Bundan bir yıl evvel...
bütün güzel hayallerin bittiği, benim ve ailemin yaşamının bittiği o geceden sonra ben evde oturmuş deliler gibi bejeweled oynuyordum.
Tv hep açıktı.
önümde iki kumanda, açık bilgisayarım, sürekli yanan sigaram ve kültablam ve ben ve ben ve ben...

ülkeyi ben idare ediyordum, hani öyle bir haber kanallarını takip etme şekli
onu geç
bu minicik kafayı ve içindeki hiç durmadan çalışan beyni meşgul etmek için
bilim adamlarının hayatını okuyor, tüm kadim bilgilere göz atmaya çalışıyor, kendimce bağlantılar bile yapıyordum.
acı vardı ama
şimdiki gibi değil
daha çok umut vardı ve Umut vardı.

sevgi yumağı bir insan olarak tüm bunları yeterince yaptığıma ikna olup
hayata giriş 101'i teoride bırakıp, pratiğe uygulamaya karar verdim.

açık olan sohbetten, bir kardeşime seslendim.
"bana uygun İngilizce kursunuz var mı?"
cevap bir dosttan gelebilecek şekildeydi:
"yeter ki sen gel"

oki dedim pazartesi kursa başladım.
o kendini bilir harika bir kadın ve harika bir öğretmen tanıdım orada. bir de harika velet. o da kendini bilir.

hiç beklenmedik şekilde bir kaç hafta sonra da iş buldum.
hem de bir dergide.
ne olarak bilmem?

ama iki hafta sonra yazıyordum, ilk çocukluk hayalim gerçek olmuştu.
hemen ardından röportaj yapabildiğim keşfedildi.
en çok ben şaşırdım.

geçmişteki 10 yıllık "dolu" hayat bana insan hikayelerini merak etmekten öte, onları anlamayı öğretmişti.
çok şaşırdım ama daha çok sevindim.

hayata daldım.

mutluydum da.

bir çok güzellik oldu.
kendimi sevdim en önemlisi.
beni üzen bir kaç insana uzaktan bakabildim.
kendimi daha çok sevdim.
neyse.

susup pusabileceğim anlarda tabi ki bunu yapmadım.
bir gün kapıyı çarpıp işimden ayrıldım.
sonra yine koşturmaca.

ve sonra başka bir şehir
başka bir iş
yeni insanların hayatları.

Bütün bunlar 1 tek yılda oldu.


ilk hayatımda neyden korktuysam bu yıl üstüne gittim.
bir dolu hata yaptım.
çok aceleciydim
çok sabırsız
çok telaşlı
hesapsız kitapsız.

ama başka türlü olamazdı ki...


senin hiç ikinci hayatın oldu mu dostum?

olmadıysa çok özenme
ya da ne bileyim özen sen bilirsin.

hey, ben bir gemideyim.
yelkenleri kocaman.

rüzgar o yelkenleri üflüyor.
gemim gidiyor.

nereye?
Vallahi güzel bir yere...

Umut seni çok seviyorum.
bazen hele son günlerde azıcık beni unuttun sanıyorum da kendimden bir utanıyorum sorma annem.

vallahi kıçını ısırırım.
kaç yaşında olduğuna bakmam ısırırım.
ne halt edersen et
anneciği bırakmak yok.

o senin için asılıyor.
Üfle gemimin yelkenlerine veletim.


Ve bu bir yılda hayatıma giren insanlar
kiminiz beni çok mutlu etti, kiminiz üzdü, kiminiz şaşırttı.
Ama hepinize teşekkür ederim.

Sizi tanımak ve hayatımda olmanız çok güzel.

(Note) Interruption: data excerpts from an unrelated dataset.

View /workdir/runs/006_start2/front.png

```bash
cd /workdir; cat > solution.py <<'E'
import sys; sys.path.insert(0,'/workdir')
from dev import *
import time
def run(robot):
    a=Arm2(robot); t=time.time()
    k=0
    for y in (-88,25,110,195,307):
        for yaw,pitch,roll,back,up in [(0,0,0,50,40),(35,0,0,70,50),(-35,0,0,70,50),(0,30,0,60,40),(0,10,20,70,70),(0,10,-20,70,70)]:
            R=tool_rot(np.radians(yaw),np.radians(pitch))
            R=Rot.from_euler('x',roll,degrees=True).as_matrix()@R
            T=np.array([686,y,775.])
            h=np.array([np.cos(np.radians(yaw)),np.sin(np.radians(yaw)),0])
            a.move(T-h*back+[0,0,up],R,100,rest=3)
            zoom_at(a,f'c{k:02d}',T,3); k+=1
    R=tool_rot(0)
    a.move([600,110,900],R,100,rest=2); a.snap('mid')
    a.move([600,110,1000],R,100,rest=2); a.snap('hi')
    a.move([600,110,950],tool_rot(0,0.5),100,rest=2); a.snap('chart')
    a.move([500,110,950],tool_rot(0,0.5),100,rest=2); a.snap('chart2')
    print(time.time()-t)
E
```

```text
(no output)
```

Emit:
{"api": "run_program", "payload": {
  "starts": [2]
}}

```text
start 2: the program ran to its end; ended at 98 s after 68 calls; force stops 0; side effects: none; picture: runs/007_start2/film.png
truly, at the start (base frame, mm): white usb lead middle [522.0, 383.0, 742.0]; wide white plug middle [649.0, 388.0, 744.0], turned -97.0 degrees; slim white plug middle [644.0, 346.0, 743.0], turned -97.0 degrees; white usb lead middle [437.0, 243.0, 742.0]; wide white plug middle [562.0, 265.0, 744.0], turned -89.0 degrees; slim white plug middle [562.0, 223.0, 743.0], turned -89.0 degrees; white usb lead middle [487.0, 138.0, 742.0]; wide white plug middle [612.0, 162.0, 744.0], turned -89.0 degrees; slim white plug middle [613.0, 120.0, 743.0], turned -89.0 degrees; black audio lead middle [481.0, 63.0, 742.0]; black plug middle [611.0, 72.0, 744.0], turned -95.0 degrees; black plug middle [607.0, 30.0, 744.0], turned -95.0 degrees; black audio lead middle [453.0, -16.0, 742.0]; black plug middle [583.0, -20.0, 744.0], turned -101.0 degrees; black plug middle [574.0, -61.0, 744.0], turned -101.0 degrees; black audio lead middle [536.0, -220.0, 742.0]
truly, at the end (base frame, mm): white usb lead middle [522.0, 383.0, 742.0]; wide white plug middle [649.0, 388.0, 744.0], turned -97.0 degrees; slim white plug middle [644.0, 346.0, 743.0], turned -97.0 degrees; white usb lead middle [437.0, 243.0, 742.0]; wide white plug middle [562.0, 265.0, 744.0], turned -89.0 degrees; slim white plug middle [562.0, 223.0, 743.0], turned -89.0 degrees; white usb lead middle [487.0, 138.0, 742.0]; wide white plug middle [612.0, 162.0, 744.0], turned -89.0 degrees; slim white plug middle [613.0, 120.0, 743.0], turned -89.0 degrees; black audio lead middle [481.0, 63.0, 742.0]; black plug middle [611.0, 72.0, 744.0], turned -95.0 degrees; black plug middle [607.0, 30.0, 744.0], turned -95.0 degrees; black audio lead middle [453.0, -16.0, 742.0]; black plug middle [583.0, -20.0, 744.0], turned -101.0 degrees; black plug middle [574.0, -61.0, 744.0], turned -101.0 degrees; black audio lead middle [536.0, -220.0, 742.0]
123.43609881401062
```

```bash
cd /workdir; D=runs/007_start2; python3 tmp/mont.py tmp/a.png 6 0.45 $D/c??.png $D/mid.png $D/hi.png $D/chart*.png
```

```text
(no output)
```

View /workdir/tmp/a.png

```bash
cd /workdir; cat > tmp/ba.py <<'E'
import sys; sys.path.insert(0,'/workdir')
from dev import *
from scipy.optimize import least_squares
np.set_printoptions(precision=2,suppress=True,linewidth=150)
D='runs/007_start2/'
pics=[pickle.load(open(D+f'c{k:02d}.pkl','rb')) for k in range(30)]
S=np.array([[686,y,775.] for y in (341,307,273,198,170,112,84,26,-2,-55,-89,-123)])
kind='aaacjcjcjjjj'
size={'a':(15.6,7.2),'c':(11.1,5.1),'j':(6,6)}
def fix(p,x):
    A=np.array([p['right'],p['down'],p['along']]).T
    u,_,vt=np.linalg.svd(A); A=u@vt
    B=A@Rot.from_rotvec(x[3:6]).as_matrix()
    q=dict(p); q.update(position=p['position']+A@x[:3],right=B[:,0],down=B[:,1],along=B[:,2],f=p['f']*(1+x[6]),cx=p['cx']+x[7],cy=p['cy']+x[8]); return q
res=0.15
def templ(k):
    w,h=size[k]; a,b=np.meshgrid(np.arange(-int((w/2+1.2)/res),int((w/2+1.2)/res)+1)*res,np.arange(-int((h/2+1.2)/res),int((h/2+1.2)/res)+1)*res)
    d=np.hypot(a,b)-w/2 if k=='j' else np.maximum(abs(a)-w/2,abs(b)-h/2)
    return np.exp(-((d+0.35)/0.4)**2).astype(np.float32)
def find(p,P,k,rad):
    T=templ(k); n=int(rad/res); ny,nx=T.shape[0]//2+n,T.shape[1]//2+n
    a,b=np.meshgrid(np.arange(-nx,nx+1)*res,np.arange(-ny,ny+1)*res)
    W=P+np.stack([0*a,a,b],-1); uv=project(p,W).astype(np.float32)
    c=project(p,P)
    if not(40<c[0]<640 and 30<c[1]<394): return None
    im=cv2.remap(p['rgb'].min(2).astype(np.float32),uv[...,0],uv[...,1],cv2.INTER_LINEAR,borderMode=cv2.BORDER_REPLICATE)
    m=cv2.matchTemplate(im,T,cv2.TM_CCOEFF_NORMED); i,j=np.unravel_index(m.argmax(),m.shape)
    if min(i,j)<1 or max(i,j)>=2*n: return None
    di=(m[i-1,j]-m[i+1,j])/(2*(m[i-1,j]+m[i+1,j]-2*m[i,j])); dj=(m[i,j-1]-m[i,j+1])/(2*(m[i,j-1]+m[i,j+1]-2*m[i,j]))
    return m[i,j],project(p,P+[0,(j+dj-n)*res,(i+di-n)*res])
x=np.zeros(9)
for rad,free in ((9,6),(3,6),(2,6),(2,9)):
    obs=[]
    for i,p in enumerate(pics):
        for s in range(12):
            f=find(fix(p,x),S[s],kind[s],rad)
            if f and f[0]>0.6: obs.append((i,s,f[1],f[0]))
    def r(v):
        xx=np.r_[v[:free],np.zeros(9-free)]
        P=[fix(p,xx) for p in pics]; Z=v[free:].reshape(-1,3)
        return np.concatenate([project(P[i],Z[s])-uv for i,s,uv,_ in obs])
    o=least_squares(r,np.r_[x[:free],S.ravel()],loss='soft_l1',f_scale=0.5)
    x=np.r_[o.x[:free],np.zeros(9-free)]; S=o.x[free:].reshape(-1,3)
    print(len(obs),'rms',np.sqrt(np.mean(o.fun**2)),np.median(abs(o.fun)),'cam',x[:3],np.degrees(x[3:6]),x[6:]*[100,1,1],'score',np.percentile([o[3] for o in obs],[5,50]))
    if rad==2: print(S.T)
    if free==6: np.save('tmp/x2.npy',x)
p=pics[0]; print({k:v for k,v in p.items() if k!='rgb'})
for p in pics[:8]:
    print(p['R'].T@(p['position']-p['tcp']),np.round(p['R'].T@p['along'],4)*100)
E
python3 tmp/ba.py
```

Benim savaşımı bilmek zorunda değilsiniz.
Ben de sizinkini bilemem.
ama bana inanın
bana ve samimiyetime inanın.
kendi hayatımdan dolayı
sizin hayatınızı hiç bilmeden bile
size çok saygım var.


2 yorum:

lale dedi ki...

umarım bu yazıyı okumadığımı düşünmemişsindir hiç. Hem de ilk yazdığın an okudum...Ama bazen sessizlikte iyidir be Ünsalım, gereklidir hatta...

Ama şimdi bi ses vereyim istedim, seni duydum diyeyim istedim.

uctemmuz dedi ki...

ne iyi ettin Lale, duyulmak büyük lüks. hem de konuşmamayı öğrenmişken.